Columns | Editor’s Note

By Mark Peranson

It’s all over the map again for Issue 30 (is it really Issue 30? how ever did that happen?), and by that I mean both geographically as well as polemically. Halfway through editing this issue, I thought that it might be a good idea to commission even more opinionated pieces and just change the magazine’s name to Polemics, but what follows will have to generate enough arguments until Issue 31 rolls around. And the topics are, as usual, quite broad, ranging from the future of film festivals, the past of Hollywood auteurism, to the films of Paul Verhoeven (come to think of it, I should have commissioned more pieces on Verhoeven, too).

Like, nobody ever said that watching Jacques Rivette films was a snap, so why should it be different when it comes to reading about them? B. Kite’s epic piece is but the first part in a look at Rivette,  whose films are making their way across North America in a complete retrospective for the first time in history—counting the arrival of a subtitled Out 1. (And speaking of two parters, no eager readers, I haven’t forgot about the Colossal Youth interview—next issue, I swear—but I felt we should all take some time off the Pedro for one issue. As you will see, this memo apparently did not reach all of our correspondents.)

As far as polemics go, the second annual Cinema Scope top ten will likely cause a few heads to turn—the results surprised me a bit—though it shouldn’t shock the faithful. Again, this is not a poll, bit reflects the opinions of the editorial board (with the publisher and editor each getting a say), and consists of films that were first exhibited publicly at festivals or theatres in 2006.

1. Syndromes and a Century (Apichatpong Weerasethakul)
2. Black Book (Paul Verhoeven)
3. Colossal Youth (Pedro Costa)
4. A Scanner Darkly (Richard Linklater)
5. Borat: Cultural Leanings of America for Make Benefit Glorious Nation of Kazakhstan (Larry Charles)
6. Opera Jawa (Garin Nugroho)
7. Children of Men (Alfonso Cuarón)
8. The Host (Bong Joon-ho)
9. Inland Empire (David Lynch)
10. Old Joy (Kelly Reichardt)

A few notes on the top ten. To counter the charge that this magazine covers obscure art films, I will note that only one of the films (#6) is currently without a North American distributor, one is an action-packed war thriller, one is a monster movie, and one got nominated for best adapted screenplay at the recent Academy Awards. (Okay, so the film without a distributor is also the Indonesian opera.) To counter the charge that we only cover films far before their theatrical releases—though I should note that we did present the first look at the New Crowned Hope series, which brought us films #1 and #6 of the year (with additional support for Tsai Ming-liang’s I Don’t Want to Sleep Alone)—interviews with two directors on this list (Messers Verhoeven and Bong) appear in the following pages.

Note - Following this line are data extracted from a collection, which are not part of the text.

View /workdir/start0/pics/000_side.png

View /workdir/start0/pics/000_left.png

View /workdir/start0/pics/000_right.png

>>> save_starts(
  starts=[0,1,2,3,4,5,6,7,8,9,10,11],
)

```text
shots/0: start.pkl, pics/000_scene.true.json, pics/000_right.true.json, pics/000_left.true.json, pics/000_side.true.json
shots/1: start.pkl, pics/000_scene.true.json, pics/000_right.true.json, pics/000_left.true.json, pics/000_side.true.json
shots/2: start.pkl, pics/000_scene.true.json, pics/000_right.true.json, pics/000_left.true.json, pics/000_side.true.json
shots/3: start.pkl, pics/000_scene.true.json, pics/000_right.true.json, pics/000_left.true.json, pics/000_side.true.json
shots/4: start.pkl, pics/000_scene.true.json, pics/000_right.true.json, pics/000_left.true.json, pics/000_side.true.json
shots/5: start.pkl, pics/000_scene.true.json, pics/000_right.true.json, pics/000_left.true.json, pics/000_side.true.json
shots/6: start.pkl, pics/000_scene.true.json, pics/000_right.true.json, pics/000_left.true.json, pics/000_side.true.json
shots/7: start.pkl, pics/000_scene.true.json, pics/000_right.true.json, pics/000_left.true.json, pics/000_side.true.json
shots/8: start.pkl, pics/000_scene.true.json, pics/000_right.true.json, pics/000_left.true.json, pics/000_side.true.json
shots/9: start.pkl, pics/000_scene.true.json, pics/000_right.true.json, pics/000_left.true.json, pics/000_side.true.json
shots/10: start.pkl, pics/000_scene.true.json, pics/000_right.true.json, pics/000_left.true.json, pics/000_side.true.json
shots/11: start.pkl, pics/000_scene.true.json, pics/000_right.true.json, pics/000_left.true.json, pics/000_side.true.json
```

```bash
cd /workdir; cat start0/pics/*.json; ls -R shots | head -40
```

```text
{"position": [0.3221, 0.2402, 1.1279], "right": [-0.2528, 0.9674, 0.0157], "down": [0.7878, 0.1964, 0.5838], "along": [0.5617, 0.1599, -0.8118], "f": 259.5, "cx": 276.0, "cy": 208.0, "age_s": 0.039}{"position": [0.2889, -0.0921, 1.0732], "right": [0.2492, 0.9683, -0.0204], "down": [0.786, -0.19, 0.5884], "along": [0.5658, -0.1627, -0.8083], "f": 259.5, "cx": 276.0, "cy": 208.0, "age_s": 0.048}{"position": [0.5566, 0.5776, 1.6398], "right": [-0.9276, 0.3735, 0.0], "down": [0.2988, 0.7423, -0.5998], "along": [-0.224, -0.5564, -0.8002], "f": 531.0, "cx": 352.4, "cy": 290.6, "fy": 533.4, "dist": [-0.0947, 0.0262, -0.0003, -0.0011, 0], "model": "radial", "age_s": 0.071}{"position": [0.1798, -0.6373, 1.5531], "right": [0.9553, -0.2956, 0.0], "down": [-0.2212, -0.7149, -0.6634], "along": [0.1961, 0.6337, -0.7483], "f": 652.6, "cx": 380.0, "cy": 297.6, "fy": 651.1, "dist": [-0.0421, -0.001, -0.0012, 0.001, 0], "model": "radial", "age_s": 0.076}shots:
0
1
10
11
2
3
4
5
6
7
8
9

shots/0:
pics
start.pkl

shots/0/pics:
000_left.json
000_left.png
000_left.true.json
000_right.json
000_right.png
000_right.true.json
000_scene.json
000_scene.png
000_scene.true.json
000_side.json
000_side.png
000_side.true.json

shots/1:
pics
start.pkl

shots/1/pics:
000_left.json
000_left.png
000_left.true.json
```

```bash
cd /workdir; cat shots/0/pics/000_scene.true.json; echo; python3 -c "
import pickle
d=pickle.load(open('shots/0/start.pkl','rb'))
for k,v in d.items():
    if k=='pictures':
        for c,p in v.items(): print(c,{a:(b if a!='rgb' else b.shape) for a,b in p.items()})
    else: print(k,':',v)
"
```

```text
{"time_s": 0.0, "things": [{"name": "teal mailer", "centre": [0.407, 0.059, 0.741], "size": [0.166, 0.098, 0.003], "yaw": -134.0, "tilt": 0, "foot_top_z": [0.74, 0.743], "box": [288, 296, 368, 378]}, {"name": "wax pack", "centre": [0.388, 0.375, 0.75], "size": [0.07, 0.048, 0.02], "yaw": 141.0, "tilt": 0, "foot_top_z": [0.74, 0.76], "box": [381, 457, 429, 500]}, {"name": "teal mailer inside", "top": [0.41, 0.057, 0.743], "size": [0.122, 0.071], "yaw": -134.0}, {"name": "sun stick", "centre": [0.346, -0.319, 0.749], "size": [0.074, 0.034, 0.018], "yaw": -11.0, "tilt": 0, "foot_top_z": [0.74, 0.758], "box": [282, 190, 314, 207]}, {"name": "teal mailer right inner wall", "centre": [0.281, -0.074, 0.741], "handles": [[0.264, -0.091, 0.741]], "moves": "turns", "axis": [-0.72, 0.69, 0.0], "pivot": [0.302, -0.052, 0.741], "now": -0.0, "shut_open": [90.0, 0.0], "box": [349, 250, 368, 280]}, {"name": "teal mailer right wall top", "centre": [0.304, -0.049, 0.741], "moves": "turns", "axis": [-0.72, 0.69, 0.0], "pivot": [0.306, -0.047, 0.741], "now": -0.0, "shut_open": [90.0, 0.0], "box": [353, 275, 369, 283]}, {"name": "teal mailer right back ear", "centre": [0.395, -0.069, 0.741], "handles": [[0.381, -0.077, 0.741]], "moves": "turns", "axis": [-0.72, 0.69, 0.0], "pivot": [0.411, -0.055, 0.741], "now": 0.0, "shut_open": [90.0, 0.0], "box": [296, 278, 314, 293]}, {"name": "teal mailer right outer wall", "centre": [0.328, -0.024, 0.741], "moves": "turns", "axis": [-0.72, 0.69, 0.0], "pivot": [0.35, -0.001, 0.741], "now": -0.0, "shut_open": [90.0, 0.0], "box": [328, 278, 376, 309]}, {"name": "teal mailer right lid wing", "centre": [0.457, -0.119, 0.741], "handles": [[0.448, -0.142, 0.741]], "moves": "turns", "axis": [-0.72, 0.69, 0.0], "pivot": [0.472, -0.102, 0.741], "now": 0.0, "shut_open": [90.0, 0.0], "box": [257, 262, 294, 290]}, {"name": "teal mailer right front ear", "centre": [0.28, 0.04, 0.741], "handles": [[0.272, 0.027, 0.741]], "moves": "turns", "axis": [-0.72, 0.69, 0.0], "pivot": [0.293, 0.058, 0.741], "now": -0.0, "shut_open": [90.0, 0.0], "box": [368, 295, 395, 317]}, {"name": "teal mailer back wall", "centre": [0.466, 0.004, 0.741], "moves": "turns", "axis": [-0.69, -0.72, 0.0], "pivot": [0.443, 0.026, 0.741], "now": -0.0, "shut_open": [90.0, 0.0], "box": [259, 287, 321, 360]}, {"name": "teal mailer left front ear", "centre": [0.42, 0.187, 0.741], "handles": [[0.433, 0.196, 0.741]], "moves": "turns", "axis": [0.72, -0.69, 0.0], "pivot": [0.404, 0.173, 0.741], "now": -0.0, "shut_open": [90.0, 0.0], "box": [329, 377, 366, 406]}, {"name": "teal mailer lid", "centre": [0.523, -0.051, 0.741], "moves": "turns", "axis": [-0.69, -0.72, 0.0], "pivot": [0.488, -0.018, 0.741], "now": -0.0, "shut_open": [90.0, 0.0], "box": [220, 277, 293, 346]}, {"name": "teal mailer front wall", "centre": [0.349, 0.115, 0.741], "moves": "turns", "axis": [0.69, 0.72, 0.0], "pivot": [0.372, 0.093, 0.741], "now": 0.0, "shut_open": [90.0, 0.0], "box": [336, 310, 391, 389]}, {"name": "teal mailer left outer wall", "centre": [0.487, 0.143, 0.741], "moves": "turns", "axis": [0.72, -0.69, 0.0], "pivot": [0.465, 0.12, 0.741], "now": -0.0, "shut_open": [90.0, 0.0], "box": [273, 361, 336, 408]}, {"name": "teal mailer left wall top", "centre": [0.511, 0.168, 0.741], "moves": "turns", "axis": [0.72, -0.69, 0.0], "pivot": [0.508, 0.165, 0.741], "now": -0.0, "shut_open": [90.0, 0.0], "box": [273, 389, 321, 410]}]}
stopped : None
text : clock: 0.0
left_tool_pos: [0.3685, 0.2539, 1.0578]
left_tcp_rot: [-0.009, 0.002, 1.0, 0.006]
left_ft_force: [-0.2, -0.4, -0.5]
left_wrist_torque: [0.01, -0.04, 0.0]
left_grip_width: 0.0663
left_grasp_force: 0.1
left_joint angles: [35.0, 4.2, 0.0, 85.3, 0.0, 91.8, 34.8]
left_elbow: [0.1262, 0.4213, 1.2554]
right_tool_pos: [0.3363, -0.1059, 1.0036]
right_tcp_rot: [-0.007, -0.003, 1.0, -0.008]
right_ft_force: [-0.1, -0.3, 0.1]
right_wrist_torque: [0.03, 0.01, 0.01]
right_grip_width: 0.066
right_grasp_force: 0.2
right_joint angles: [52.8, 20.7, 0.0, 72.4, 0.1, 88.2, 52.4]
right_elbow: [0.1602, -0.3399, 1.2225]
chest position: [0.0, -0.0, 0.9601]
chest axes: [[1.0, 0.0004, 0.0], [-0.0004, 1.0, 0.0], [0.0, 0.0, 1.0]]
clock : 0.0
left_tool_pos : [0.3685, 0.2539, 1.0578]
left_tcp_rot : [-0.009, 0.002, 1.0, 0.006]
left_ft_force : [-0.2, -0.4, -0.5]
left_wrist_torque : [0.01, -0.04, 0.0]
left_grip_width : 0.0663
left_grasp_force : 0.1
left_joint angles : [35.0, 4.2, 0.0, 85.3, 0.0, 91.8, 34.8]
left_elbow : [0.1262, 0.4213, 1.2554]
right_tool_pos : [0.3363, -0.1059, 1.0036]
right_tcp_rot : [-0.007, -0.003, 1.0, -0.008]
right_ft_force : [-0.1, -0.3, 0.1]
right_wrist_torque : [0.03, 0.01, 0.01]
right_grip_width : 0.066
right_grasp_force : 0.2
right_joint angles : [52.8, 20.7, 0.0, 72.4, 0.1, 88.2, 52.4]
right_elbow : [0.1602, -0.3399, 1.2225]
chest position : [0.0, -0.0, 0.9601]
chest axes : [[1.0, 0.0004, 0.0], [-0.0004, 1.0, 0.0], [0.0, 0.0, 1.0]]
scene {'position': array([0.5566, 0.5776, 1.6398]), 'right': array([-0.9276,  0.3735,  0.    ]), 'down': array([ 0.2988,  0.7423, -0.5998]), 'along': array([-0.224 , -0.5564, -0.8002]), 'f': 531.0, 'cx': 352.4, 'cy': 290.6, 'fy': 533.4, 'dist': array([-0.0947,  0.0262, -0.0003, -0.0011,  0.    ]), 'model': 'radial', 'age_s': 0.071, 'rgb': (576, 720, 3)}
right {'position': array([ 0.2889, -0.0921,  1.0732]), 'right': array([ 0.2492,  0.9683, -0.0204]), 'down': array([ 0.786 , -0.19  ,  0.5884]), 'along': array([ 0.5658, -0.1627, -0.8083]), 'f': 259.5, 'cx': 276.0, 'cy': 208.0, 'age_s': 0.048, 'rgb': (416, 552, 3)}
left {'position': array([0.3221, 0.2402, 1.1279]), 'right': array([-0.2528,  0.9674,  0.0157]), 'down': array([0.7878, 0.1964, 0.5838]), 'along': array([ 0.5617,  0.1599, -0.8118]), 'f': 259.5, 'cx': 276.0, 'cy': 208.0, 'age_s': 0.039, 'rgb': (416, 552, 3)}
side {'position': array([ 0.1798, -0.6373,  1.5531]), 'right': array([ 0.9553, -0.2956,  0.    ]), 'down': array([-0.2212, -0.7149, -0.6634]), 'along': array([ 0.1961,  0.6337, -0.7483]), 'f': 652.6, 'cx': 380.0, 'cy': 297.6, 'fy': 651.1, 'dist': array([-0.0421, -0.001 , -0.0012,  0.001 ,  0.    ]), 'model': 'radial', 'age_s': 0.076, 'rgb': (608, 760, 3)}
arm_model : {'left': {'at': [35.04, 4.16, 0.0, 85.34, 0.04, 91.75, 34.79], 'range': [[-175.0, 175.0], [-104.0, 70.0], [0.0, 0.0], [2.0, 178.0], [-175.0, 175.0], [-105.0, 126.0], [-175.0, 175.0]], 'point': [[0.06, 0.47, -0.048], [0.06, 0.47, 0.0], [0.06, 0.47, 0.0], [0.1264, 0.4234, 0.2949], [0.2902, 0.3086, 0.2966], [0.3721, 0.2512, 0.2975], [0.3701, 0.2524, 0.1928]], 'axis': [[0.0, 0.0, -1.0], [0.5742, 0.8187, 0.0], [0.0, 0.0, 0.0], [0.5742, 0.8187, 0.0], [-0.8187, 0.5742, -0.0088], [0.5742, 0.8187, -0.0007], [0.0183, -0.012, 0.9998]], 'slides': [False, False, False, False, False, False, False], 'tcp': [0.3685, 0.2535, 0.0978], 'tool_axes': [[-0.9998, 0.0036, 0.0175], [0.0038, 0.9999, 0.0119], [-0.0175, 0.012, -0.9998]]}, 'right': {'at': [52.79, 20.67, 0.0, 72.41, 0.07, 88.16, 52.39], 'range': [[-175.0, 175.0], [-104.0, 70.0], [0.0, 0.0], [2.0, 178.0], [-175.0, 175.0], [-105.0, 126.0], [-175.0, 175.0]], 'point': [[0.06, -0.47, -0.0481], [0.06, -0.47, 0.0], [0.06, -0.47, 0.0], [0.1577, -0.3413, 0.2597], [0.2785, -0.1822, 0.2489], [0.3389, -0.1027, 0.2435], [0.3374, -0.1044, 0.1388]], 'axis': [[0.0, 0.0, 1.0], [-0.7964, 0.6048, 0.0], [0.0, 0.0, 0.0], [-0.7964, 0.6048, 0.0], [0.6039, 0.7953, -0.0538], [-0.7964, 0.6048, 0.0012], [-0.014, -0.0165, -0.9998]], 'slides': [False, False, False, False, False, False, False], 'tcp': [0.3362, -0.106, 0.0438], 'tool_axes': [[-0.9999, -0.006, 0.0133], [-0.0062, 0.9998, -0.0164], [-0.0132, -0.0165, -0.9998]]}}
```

And as a final note, please check out cinema-scope.com for a special web extra, a handsome nod to the director responsible for #9—a film I suspect might have had more support if, say, it had screened in Canada—in the form of a recently translated Serge Daney review of The Elephant Man. If while you’re there you want to subscribe or buy some back issues, well, all the better. (And I’m serious about the special readers-only email offer…read the magazine closely and you’ll see what I mean.)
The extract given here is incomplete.